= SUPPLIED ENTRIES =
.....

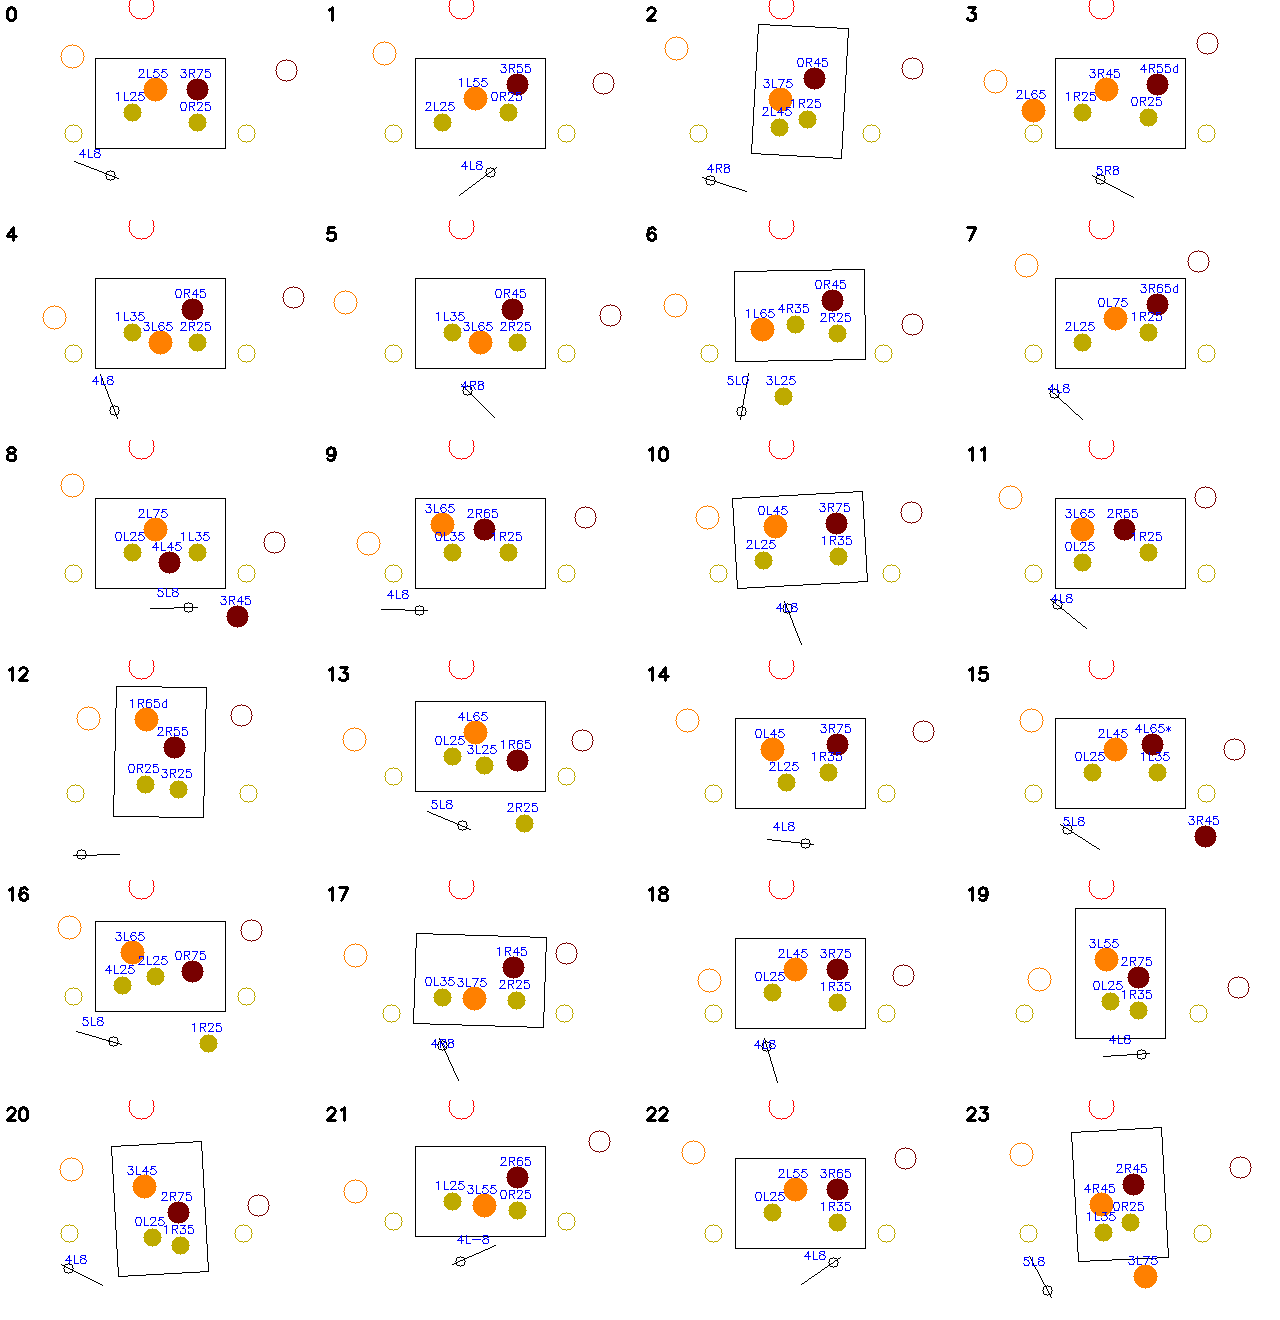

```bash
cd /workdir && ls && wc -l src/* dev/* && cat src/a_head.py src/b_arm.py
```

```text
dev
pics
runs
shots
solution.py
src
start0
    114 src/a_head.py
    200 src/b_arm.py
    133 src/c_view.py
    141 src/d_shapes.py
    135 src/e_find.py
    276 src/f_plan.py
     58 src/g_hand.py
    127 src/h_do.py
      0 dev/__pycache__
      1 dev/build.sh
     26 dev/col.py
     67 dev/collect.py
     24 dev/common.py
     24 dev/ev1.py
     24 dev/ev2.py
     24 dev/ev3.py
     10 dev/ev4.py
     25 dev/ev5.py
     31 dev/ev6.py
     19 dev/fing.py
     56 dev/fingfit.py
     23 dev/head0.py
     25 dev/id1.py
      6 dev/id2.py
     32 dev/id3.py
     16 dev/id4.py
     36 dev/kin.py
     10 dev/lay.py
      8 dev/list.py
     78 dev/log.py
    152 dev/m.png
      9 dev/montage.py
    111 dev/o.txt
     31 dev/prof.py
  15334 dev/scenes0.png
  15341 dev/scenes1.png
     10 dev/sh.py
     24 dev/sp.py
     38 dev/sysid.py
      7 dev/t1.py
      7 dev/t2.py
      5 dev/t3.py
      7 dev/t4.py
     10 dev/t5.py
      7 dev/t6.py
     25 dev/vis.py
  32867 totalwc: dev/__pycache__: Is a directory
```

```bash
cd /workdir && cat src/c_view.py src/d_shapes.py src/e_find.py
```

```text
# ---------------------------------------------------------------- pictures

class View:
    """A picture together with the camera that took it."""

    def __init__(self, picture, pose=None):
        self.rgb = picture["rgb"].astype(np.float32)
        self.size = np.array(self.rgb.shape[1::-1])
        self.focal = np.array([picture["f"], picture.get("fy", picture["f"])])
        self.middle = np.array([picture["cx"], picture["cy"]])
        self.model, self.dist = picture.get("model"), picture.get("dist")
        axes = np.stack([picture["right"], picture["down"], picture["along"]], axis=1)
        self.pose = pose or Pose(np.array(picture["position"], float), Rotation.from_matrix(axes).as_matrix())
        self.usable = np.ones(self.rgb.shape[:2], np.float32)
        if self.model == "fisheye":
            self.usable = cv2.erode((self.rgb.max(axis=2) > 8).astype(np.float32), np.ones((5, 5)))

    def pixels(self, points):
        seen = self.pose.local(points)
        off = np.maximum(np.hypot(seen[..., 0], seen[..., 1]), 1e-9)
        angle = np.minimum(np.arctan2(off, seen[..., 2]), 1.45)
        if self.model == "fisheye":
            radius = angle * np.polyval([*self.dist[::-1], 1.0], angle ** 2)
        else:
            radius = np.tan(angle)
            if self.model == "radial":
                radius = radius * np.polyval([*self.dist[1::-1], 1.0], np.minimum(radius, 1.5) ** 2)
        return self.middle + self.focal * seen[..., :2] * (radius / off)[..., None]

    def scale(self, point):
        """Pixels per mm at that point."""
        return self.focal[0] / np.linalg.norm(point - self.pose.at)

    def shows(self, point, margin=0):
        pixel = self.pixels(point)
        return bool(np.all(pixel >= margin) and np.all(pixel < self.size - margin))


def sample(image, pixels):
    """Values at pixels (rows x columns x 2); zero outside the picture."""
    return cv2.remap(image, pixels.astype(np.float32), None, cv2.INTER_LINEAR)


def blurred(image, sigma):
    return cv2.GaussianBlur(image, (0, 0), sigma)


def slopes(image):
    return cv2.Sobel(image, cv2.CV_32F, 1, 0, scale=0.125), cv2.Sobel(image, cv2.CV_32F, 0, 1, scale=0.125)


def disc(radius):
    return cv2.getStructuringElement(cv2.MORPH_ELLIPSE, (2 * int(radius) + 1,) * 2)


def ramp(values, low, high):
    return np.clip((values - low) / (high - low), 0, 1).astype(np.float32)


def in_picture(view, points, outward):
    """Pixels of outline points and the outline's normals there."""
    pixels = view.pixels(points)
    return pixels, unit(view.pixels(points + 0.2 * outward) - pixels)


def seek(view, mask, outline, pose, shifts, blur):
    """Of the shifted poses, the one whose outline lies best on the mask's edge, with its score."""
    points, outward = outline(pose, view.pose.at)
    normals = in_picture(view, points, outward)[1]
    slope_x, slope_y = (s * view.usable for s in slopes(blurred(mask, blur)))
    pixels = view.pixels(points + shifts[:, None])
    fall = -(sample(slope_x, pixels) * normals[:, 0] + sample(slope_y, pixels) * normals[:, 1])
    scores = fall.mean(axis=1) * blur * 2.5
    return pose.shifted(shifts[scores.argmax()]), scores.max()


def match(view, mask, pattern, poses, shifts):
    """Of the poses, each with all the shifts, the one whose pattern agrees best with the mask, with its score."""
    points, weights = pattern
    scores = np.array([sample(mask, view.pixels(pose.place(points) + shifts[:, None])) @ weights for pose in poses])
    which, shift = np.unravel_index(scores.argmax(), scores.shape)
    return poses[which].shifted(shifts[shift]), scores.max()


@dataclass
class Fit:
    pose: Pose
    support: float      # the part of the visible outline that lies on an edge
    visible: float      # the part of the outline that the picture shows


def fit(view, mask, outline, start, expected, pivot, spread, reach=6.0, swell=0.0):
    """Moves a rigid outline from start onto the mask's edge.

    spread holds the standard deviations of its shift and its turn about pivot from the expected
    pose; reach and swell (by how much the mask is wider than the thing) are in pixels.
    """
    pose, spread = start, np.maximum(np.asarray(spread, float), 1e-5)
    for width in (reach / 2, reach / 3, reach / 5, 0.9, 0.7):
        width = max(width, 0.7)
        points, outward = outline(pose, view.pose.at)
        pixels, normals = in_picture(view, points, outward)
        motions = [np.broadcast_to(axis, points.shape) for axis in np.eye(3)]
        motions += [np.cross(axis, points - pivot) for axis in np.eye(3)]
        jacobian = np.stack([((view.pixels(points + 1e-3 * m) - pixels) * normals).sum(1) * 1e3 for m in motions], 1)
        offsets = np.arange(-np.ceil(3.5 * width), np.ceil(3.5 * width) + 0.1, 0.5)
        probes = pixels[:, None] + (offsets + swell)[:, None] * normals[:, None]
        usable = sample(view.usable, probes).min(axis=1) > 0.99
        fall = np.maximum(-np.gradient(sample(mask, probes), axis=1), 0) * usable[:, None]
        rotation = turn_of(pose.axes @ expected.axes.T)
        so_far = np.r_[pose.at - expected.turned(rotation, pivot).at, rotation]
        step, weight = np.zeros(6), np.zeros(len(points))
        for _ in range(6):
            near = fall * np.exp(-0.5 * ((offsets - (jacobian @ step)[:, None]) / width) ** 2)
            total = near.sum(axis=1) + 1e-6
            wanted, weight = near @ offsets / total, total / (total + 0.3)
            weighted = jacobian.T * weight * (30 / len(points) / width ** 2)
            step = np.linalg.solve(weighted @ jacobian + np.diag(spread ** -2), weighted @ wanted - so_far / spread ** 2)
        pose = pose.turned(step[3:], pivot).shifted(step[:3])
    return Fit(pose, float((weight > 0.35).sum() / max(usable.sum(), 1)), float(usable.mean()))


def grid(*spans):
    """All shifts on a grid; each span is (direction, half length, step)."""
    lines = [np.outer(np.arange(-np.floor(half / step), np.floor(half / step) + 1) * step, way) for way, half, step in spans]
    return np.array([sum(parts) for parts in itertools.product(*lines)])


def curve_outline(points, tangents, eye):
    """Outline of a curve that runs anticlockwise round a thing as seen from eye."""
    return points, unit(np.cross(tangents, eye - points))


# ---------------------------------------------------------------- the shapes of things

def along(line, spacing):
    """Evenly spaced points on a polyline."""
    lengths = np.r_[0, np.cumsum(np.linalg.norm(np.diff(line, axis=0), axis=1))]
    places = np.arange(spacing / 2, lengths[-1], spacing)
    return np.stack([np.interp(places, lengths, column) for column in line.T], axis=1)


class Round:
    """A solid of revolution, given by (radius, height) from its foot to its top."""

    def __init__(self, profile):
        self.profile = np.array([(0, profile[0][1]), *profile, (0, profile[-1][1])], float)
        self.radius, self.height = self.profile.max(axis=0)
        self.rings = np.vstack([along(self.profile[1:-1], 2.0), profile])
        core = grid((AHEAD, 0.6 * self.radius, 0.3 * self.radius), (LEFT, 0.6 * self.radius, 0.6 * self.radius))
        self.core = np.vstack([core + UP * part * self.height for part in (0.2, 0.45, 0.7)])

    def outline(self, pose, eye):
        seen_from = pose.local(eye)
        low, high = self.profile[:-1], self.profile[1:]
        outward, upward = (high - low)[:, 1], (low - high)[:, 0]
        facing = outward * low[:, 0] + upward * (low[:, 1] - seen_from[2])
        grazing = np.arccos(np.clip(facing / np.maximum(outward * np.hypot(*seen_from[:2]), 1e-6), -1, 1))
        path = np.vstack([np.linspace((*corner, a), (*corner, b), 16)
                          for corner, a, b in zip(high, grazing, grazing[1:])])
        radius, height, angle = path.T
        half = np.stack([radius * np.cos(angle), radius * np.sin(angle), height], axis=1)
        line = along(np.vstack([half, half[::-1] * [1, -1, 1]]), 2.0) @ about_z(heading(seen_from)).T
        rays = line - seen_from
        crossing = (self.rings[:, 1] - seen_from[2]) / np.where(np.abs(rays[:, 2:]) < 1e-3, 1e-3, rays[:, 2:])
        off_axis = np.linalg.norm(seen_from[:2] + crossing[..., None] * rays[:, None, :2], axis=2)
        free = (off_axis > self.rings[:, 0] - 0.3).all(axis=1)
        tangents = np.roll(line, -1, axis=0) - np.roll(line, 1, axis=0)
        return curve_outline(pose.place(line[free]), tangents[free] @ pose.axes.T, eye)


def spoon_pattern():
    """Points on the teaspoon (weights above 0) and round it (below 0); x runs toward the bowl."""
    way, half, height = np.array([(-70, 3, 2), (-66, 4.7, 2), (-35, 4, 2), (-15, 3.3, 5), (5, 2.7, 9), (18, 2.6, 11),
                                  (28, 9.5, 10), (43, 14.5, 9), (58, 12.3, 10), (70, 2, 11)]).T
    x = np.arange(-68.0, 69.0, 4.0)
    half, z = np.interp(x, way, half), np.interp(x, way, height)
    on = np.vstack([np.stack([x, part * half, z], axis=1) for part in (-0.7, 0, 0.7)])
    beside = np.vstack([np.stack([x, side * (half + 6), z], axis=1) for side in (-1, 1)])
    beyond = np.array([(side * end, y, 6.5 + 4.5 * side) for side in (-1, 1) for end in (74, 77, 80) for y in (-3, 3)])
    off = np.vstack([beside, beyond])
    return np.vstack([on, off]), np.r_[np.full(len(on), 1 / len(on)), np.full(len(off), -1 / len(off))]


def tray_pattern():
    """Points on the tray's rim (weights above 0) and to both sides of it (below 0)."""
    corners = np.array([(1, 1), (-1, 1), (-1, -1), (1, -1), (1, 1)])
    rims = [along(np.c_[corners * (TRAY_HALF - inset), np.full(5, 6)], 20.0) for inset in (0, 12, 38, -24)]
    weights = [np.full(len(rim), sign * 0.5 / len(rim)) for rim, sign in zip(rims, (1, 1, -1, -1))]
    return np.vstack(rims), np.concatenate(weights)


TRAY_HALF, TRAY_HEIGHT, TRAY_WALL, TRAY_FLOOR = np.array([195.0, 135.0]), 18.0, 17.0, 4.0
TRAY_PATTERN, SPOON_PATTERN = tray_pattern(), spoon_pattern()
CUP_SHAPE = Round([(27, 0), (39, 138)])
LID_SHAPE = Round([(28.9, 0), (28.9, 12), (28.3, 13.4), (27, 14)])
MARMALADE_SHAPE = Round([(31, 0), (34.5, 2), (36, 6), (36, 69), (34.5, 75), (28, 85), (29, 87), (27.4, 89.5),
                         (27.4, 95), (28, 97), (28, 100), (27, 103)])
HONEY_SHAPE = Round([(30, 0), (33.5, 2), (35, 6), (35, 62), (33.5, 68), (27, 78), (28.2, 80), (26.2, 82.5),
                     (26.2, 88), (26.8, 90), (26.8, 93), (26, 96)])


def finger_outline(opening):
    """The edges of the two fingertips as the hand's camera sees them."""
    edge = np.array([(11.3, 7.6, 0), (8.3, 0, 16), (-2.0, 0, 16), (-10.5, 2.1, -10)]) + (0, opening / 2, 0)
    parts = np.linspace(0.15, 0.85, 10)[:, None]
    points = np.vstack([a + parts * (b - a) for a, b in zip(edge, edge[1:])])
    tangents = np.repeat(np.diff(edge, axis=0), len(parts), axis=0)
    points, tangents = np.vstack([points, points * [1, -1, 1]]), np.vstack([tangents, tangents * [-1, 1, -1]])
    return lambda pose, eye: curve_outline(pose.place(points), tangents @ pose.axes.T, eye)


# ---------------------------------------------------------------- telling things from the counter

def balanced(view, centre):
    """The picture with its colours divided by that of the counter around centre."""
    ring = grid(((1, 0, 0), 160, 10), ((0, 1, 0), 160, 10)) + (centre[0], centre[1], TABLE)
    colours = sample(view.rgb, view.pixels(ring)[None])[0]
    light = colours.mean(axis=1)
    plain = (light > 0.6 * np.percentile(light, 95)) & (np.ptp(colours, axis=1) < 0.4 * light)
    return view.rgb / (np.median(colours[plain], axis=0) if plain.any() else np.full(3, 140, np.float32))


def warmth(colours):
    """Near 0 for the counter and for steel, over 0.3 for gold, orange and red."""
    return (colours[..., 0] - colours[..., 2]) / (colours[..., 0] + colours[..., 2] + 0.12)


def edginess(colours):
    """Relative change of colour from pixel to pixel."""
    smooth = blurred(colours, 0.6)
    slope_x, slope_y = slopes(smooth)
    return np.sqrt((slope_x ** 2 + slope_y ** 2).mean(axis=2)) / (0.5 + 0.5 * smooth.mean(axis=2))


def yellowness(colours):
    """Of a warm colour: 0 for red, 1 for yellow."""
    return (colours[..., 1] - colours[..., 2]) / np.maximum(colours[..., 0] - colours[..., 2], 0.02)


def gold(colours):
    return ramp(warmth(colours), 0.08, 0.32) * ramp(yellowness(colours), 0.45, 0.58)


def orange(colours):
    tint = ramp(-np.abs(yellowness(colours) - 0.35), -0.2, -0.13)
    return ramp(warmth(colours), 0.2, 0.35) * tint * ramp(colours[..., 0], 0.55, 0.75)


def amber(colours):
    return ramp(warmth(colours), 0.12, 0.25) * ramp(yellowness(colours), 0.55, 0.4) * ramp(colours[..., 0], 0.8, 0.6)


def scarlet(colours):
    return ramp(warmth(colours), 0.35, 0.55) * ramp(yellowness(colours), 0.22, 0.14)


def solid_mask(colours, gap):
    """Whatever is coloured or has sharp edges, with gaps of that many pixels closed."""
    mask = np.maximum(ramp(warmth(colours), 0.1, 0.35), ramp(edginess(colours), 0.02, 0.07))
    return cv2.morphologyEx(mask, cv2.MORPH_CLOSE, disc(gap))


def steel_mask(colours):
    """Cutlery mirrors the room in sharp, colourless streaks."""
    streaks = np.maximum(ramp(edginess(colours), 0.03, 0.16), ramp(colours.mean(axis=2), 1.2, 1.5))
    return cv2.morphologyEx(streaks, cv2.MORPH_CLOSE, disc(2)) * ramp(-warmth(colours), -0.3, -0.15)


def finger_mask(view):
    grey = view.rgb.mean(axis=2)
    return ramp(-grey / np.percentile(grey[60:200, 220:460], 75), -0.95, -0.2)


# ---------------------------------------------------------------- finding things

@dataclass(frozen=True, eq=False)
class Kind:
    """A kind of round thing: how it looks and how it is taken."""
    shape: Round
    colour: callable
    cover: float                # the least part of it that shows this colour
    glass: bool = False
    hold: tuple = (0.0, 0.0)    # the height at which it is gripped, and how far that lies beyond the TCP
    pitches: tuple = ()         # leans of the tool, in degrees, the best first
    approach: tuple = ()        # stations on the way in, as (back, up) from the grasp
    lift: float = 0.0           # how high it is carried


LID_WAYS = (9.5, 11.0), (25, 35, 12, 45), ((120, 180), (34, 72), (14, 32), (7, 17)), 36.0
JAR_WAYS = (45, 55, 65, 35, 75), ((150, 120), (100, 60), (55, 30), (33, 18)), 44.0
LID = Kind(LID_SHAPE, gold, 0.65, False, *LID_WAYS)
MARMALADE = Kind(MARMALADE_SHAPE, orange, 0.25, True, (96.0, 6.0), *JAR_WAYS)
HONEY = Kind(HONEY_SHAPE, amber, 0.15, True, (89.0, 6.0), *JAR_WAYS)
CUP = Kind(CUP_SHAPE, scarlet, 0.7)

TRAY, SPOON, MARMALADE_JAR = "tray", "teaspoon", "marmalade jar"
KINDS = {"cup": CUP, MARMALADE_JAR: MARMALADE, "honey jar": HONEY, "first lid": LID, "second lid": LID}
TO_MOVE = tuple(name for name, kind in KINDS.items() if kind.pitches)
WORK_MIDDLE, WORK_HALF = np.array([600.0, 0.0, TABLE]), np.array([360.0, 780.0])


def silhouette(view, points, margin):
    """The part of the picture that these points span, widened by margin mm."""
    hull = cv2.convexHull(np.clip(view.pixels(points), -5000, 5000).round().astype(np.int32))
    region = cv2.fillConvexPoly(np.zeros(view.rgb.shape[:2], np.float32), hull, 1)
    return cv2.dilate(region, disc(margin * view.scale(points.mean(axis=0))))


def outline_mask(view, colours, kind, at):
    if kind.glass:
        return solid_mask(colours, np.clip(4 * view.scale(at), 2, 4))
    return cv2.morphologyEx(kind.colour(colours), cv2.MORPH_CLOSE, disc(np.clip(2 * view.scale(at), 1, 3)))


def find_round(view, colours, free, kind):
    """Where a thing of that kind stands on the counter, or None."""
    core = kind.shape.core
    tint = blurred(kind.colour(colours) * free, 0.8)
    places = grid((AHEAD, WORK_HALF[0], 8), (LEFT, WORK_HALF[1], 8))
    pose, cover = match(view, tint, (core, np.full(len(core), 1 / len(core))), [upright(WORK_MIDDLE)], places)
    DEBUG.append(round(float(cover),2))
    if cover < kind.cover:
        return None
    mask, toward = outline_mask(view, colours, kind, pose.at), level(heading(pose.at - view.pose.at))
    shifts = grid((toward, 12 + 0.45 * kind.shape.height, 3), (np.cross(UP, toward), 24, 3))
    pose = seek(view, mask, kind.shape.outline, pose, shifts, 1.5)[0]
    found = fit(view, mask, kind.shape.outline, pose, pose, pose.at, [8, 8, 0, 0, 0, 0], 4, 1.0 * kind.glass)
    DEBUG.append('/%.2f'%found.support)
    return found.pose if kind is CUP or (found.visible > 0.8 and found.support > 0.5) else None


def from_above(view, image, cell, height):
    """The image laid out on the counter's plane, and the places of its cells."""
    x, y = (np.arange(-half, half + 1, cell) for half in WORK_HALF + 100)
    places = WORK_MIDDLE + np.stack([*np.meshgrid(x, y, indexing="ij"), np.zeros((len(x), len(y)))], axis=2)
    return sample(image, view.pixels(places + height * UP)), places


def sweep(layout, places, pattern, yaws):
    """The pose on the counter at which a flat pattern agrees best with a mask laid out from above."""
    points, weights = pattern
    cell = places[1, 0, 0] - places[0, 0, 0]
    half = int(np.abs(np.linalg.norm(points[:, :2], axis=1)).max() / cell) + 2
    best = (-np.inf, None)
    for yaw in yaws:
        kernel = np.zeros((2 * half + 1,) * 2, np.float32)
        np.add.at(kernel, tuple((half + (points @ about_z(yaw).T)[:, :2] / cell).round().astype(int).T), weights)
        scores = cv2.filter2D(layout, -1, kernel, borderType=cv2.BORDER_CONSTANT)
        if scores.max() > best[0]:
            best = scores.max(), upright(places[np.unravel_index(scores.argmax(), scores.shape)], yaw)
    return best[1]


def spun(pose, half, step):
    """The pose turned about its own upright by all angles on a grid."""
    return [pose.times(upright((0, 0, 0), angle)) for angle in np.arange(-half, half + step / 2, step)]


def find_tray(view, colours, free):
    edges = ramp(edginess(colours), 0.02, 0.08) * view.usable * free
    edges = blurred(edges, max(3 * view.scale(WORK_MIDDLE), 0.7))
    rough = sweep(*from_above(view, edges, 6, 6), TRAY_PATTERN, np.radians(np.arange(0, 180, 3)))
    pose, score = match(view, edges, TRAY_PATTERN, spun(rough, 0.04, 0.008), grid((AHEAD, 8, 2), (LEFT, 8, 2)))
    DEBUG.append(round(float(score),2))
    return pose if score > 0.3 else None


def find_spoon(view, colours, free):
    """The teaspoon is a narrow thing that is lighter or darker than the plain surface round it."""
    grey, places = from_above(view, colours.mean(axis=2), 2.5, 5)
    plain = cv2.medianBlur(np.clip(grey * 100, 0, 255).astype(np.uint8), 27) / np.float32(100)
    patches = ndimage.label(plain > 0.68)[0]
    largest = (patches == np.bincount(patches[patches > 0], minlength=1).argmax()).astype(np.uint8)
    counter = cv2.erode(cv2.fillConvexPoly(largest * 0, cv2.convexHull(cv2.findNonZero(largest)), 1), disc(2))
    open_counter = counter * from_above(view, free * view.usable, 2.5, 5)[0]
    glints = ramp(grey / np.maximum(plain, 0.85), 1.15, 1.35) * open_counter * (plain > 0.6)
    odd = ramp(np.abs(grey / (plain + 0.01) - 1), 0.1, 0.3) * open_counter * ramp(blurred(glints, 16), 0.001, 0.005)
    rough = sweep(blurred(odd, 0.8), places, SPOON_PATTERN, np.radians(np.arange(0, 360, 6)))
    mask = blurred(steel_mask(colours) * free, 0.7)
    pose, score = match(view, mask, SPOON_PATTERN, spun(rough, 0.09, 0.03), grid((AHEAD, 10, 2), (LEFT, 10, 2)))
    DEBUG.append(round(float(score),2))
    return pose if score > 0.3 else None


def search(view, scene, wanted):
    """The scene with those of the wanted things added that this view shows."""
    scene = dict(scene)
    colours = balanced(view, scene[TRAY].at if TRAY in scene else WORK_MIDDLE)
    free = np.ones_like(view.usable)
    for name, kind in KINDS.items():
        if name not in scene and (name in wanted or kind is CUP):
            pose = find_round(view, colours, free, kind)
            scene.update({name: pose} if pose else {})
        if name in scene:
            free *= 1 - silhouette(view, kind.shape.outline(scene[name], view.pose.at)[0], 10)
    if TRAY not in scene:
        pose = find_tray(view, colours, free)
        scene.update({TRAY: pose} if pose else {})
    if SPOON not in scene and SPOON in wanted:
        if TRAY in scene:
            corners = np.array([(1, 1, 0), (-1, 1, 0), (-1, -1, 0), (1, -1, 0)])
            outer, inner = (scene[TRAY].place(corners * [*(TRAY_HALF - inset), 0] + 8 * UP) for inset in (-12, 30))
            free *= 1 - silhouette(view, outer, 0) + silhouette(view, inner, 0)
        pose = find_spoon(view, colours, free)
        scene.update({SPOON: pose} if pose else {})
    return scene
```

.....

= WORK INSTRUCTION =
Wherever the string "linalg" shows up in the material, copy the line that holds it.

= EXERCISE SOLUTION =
        return self.focal[0] / np.linalg.norm(point - self.pose.at)
            step = np.linalg.solve(weighted @ jacobian + np.diag(spread ** -2), weighted @ wanted - so_far / spread ** 2)
    lengths = np.r_[0, np.cumsum(np.linalg.norm(np.diff(line, axis=0), axis=1))]
        off_axis = np.linalg.norm(seen_from[:2] + crossing[..., None] * rays[:, None, :2], axis=2)
    half = int(np.abs(np.linalg.norm(points[:, :2], axis=1)).max() / cell) + 2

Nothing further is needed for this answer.